Call it what it is: a hate crime
As the campus begins to recover from the past few weeks of hate and fright, it is important that the momentum and conversations continue to happen with the same passion and visibility that they have been.
Many students still feel as strong as they did when these incidents first happened. However, this time it is not about responding to these incidents or creating spaces to process, but about Elmhurst College doing its part to ensure that this does not happen again, and that begins by calling “this” what it is—a hate crime.
What happened on this campus on October 21 and 22 were hate crimes.
EC officials say that the FBI is currently involved with the investigation on campus, and according to the FBI, a hate crime is “a traditional offense like murder, arson, or vandalism with an added element of bias.”
Any of the “hateful graffiti” are considered a “criminal offense against a person or property motivated in whole or in part by an offender’s bias against a race, religion, disability, sexual orientation, ethnicity, gender, or gender identity,” by the FBI.
The vandalism that occurred in a Niebuhr Hall bathroom included racist and homophobic slurs, targeting people from those groups. Despite this, EC has continued to use language such as “vandalism” or “hateful graffiti”

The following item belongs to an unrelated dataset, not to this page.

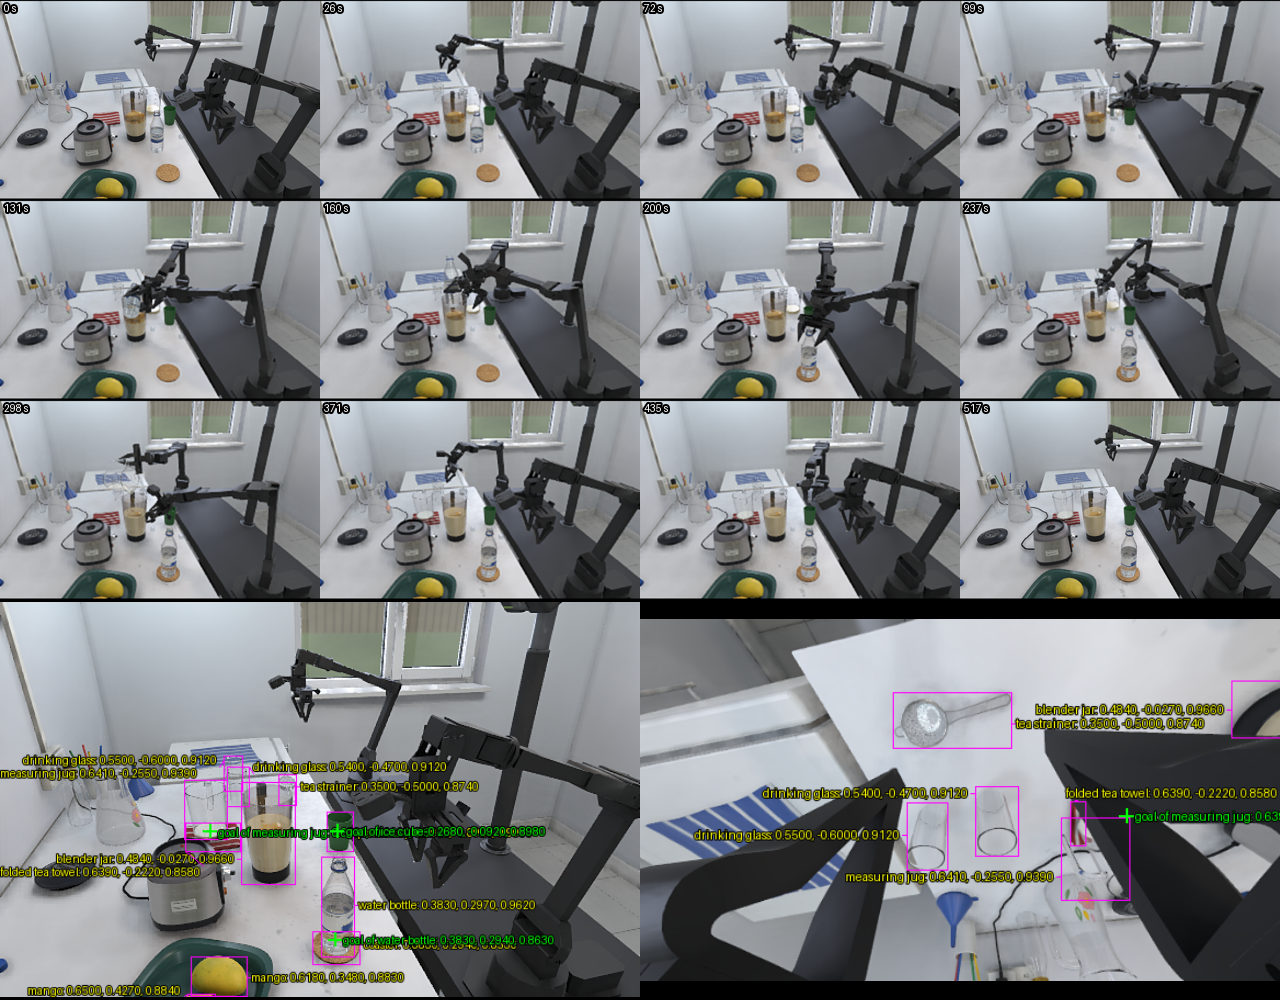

This refusal or inability to name hate represents a larger issue of EC not taking a stance. To not name hate as hate, to paint what happened as anything other than a hate crime is to take a passive stance when the campus needs the opposite more than ever.
As long as EC beats around the bush, the campus will be incapable of moving forward.
This is a wake up call for EC to call it what it is—a hate crime. Even if it was a “joke” or even if there was no racist intent, there is no way around it.
This was a hate crime.
Everyone does not belong here. Bigots and cowards who hide behind permanent markers do not belong at Elmhurst.
When representatives of the campus sugarcoat their language, they create space for bigots and cowards to feel free to express their bigotry.
It is time that our administration recognizes that and give those students affected what they need to heal, and to work to make this hate does not belong here.
This is not about vandalism, this is not about graffiti, and it is not even just about the hate crimes themselves. It is about the fact that racists felt empowered to express their racism at the expense of members of our community, and the institution did not even call it what it was.
This is unacceptable, and until the language of EC accurately represents the violent and criminal nature of what has happened, hate will always have a home here.